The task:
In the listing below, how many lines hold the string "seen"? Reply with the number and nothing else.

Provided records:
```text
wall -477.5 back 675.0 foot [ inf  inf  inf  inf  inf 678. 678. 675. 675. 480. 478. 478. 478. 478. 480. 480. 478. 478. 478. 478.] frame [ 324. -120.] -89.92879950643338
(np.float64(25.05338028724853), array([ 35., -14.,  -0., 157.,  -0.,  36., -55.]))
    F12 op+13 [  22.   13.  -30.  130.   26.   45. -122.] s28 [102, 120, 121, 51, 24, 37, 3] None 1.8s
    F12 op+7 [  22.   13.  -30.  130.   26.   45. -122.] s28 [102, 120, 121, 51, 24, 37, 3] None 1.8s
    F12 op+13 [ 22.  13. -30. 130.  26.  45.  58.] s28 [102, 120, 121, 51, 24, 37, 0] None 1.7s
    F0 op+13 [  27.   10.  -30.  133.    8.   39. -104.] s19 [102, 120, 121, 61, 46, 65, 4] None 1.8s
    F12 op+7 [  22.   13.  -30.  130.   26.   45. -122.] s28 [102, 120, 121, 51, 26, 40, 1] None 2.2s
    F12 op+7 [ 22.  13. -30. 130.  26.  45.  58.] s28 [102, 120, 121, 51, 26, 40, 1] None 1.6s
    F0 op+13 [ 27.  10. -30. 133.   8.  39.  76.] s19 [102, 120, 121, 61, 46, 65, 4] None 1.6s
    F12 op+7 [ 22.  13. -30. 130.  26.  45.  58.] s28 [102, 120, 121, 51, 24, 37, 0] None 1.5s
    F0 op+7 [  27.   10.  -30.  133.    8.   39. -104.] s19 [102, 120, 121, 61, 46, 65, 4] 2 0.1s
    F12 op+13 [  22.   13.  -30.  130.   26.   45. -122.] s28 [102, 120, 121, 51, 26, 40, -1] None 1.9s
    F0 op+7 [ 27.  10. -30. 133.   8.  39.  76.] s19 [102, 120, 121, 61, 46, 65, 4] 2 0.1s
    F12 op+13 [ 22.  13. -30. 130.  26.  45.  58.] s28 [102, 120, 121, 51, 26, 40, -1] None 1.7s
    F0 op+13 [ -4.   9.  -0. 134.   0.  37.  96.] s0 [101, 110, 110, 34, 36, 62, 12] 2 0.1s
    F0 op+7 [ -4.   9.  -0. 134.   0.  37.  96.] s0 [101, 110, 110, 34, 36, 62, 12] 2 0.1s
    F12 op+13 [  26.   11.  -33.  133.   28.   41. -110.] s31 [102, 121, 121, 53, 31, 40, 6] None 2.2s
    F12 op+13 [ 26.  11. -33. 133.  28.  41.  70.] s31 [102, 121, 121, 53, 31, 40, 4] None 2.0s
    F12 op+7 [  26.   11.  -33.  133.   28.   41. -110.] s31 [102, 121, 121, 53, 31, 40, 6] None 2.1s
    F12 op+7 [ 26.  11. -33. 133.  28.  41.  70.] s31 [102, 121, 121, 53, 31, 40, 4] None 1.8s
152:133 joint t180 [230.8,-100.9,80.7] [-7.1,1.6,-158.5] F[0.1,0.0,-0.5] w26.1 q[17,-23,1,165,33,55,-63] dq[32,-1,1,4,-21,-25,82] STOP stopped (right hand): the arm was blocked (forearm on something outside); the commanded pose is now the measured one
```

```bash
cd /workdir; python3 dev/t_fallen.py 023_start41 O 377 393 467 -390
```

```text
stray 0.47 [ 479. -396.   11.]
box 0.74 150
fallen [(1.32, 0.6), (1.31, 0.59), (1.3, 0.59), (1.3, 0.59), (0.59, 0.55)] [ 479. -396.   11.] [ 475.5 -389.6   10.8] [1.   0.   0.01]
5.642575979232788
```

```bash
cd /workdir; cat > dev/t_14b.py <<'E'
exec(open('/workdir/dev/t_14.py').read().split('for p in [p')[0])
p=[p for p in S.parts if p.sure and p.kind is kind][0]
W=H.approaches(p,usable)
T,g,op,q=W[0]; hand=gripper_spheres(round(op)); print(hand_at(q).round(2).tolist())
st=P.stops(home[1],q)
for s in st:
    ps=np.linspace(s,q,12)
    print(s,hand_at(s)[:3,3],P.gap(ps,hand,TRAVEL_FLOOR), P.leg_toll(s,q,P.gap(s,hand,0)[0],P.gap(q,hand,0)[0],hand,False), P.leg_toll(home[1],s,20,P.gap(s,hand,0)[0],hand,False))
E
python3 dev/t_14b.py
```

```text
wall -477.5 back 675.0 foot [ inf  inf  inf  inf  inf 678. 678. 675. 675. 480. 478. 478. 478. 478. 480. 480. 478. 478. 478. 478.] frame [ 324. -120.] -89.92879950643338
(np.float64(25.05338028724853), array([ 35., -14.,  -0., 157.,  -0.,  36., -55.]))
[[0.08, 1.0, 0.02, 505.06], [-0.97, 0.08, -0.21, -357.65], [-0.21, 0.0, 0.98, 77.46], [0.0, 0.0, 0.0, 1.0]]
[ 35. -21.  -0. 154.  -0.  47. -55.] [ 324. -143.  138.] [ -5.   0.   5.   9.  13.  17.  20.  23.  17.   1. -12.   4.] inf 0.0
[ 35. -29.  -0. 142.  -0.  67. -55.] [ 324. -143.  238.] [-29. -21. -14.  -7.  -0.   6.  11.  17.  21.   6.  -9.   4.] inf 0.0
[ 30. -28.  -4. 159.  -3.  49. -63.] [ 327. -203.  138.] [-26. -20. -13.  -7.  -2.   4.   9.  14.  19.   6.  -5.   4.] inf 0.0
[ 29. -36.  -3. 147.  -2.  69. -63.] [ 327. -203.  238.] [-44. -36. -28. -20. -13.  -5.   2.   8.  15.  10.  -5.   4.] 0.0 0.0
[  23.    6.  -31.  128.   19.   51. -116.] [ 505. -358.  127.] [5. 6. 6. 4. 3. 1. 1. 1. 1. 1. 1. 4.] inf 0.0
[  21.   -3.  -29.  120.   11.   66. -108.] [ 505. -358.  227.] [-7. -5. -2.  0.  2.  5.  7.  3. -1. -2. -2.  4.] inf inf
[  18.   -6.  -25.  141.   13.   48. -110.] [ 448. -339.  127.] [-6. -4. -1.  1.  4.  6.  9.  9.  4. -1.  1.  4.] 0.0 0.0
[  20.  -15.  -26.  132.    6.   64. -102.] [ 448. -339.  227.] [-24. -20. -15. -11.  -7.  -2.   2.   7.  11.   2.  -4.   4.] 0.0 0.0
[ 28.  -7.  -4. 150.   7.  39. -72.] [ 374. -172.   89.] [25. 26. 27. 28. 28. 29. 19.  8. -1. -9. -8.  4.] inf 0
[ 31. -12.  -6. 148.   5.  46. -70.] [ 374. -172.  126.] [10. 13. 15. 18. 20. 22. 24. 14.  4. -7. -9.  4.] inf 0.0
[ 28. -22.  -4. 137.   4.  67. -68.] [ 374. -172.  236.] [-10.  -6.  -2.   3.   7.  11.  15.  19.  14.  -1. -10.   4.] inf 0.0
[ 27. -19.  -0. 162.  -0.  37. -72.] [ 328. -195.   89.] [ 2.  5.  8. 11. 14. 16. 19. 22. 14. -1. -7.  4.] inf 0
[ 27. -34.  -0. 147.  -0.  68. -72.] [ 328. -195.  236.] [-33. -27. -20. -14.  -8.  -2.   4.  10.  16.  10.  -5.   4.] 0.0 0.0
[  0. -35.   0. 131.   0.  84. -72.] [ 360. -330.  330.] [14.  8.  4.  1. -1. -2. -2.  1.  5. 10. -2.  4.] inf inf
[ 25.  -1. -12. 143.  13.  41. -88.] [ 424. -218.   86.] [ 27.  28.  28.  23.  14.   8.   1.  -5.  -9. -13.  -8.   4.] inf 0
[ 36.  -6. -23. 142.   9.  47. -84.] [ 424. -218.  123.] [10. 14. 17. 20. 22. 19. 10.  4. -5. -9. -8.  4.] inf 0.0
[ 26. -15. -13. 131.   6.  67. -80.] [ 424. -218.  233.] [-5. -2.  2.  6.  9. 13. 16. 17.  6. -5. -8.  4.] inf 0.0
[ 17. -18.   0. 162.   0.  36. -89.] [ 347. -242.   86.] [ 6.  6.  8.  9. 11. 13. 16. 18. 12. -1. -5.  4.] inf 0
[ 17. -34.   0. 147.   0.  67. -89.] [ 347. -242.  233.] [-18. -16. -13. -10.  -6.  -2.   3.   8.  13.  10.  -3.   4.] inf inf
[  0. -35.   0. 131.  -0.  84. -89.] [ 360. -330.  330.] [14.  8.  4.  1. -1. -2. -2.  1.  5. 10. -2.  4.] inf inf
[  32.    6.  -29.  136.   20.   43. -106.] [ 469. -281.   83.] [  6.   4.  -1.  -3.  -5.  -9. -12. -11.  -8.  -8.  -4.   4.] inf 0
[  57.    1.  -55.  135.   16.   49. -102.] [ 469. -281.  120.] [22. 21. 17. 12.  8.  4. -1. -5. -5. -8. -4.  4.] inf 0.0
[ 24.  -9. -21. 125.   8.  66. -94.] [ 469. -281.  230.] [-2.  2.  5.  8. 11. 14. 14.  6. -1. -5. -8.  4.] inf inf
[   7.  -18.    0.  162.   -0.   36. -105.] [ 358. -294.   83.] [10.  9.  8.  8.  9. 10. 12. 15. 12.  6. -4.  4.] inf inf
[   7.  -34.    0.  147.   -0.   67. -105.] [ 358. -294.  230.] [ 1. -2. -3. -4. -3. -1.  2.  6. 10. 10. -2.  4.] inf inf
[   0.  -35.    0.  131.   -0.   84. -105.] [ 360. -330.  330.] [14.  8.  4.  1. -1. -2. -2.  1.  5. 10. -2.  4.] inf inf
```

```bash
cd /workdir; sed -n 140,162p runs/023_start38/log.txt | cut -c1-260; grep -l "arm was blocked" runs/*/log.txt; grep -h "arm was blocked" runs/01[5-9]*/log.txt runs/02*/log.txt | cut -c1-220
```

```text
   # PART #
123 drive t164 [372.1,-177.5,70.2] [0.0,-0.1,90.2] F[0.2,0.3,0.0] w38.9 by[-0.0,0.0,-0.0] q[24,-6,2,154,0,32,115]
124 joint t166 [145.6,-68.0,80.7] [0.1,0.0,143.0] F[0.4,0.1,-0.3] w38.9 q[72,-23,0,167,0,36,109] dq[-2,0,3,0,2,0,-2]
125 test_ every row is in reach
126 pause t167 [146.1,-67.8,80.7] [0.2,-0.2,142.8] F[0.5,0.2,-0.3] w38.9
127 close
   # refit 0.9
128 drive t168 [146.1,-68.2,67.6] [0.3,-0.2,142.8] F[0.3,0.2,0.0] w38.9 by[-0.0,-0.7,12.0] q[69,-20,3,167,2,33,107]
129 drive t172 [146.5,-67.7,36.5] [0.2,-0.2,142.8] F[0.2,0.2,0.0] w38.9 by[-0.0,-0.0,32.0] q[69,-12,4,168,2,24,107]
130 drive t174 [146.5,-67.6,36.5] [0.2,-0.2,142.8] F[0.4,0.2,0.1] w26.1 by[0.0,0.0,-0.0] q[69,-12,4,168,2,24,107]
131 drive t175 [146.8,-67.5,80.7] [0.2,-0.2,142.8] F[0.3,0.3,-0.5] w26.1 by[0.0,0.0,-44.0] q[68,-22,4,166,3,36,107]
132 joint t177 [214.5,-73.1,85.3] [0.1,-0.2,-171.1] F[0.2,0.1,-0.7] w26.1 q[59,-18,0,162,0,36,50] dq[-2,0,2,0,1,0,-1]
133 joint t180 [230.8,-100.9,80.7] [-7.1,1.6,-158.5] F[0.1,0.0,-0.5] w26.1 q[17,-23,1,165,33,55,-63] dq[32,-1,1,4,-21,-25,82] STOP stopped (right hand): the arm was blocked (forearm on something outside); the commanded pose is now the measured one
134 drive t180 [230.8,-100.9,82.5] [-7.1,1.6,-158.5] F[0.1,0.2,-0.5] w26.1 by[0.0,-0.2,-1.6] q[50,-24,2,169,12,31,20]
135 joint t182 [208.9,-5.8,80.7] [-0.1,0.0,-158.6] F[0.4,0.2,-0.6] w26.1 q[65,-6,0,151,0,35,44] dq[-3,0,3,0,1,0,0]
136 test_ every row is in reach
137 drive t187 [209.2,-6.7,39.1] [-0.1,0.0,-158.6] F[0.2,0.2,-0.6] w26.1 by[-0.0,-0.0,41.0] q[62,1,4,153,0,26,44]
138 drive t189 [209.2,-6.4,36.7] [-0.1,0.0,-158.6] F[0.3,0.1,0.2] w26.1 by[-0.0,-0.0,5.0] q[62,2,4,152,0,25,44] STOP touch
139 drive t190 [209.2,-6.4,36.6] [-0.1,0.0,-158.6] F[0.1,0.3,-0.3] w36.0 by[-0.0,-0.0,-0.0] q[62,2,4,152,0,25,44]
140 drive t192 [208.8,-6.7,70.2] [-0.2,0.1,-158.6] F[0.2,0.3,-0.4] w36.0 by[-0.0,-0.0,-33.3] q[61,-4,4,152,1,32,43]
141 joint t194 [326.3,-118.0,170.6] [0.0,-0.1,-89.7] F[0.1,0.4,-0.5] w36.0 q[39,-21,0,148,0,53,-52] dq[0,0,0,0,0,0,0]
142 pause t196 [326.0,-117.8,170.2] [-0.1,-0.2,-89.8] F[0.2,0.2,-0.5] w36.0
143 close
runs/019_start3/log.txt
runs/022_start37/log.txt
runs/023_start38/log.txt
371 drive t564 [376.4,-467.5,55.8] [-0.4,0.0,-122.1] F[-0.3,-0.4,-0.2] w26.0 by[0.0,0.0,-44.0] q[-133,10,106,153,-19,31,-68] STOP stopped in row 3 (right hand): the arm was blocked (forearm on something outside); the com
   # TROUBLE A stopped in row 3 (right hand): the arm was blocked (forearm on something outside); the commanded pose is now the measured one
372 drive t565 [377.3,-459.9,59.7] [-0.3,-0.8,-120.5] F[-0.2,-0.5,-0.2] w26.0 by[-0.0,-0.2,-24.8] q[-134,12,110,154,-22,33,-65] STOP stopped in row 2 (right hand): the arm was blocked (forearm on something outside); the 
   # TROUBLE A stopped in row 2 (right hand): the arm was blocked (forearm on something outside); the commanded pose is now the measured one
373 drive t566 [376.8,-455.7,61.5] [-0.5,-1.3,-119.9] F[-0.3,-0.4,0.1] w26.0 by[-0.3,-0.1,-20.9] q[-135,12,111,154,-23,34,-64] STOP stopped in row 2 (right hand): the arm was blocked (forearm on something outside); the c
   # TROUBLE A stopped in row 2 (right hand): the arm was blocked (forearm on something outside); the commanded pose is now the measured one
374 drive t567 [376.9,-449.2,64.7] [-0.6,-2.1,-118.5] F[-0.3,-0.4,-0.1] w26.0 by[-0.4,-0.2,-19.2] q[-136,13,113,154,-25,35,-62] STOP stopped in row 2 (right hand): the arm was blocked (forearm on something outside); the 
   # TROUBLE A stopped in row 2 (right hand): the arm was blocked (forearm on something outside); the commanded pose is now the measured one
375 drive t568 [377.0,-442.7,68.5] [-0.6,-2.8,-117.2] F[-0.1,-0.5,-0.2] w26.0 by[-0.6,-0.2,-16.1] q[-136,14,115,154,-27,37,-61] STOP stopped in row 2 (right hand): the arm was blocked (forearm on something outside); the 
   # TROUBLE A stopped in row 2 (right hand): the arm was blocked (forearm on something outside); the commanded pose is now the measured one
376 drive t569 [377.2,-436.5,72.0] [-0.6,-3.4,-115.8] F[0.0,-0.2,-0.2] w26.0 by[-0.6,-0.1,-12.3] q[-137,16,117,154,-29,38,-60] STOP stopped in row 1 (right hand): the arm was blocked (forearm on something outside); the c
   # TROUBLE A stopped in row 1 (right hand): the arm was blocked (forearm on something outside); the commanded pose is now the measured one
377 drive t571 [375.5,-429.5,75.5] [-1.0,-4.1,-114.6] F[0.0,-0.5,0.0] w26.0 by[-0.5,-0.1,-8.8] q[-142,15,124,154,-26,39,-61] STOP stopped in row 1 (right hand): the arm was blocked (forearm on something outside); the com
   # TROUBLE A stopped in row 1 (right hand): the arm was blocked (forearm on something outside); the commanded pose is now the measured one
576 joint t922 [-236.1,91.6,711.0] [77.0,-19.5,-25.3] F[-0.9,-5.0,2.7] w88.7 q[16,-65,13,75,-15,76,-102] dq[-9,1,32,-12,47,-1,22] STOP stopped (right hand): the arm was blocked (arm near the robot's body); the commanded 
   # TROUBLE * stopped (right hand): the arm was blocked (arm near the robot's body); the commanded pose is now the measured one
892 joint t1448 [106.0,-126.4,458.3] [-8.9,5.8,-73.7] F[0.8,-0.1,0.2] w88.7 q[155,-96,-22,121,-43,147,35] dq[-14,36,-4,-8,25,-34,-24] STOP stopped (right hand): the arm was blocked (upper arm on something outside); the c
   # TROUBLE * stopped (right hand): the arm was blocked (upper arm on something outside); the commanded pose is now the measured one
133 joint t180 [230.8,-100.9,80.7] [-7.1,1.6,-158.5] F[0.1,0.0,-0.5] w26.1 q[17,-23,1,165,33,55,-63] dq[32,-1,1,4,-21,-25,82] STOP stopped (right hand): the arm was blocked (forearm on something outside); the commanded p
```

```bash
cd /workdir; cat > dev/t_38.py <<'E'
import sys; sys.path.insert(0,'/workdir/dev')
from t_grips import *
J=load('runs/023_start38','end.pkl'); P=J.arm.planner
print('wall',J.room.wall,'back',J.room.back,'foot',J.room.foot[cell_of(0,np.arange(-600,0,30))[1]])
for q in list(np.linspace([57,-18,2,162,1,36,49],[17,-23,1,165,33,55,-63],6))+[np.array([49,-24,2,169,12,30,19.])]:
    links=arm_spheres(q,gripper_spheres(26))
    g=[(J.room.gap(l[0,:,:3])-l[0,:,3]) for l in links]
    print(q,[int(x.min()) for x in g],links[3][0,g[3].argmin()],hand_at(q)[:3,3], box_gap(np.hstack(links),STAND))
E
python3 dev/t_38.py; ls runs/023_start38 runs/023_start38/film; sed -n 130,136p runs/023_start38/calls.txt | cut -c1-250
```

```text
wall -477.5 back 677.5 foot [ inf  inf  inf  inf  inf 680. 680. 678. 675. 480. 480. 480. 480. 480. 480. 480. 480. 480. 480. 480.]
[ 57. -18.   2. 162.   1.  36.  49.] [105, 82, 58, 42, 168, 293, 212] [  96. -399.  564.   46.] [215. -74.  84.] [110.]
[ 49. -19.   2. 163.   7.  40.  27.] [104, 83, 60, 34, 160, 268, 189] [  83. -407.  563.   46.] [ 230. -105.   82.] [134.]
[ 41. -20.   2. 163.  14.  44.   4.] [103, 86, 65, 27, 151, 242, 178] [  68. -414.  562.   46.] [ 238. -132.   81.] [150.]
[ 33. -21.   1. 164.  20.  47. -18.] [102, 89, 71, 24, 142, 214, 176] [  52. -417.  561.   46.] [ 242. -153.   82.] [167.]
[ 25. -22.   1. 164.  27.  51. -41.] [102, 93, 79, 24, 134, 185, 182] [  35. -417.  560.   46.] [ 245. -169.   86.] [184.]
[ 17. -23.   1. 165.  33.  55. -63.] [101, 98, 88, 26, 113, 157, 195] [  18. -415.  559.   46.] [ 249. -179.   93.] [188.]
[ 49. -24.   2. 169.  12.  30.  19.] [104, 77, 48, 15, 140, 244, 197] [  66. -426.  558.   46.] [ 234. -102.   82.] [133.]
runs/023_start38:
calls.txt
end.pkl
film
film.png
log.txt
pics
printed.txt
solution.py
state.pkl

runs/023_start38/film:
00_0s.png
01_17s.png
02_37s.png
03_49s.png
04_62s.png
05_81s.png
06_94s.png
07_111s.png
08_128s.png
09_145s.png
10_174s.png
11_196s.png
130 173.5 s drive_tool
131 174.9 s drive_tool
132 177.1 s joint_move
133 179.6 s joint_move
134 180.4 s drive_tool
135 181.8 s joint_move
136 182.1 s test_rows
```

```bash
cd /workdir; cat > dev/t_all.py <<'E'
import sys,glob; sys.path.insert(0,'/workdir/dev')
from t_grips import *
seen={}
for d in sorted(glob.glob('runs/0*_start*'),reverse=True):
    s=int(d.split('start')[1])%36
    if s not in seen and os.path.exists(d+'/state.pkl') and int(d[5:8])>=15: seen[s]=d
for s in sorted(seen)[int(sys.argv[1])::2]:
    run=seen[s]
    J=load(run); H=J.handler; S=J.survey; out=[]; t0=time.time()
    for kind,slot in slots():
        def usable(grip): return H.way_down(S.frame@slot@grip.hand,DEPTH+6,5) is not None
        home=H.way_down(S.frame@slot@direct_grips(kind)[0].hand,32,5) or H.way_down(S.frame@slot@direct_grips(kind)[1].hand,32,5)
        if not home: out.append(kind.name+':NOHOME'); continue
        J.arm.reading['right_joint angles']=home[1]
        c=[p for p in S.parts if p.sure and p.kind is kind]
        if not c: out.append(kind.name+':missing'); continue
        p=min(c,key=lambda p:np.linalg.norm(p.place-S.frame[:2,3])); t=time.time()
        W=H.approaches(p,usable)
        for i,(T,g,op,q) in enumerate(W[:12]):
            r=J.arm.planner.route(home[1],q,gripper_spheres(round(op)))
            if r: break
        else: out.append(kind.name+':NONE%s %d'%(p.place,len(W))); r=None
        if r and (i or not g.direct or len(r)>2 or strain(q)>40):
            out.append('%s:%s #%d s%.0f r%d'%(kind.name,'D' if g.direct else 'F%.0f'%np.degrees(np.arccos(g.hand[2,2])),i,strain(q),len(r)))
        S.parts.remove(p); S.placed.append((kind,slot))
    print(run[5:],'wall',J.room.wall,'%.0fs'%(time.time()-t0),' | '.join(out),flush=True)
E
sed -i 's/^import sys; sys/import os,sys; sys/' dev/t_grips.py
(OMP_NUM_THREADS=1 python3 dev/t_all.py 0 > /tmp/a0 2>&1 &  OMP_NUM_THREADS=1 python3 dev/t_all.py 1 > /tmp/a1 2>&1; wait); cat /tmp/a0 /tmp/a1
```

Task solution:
4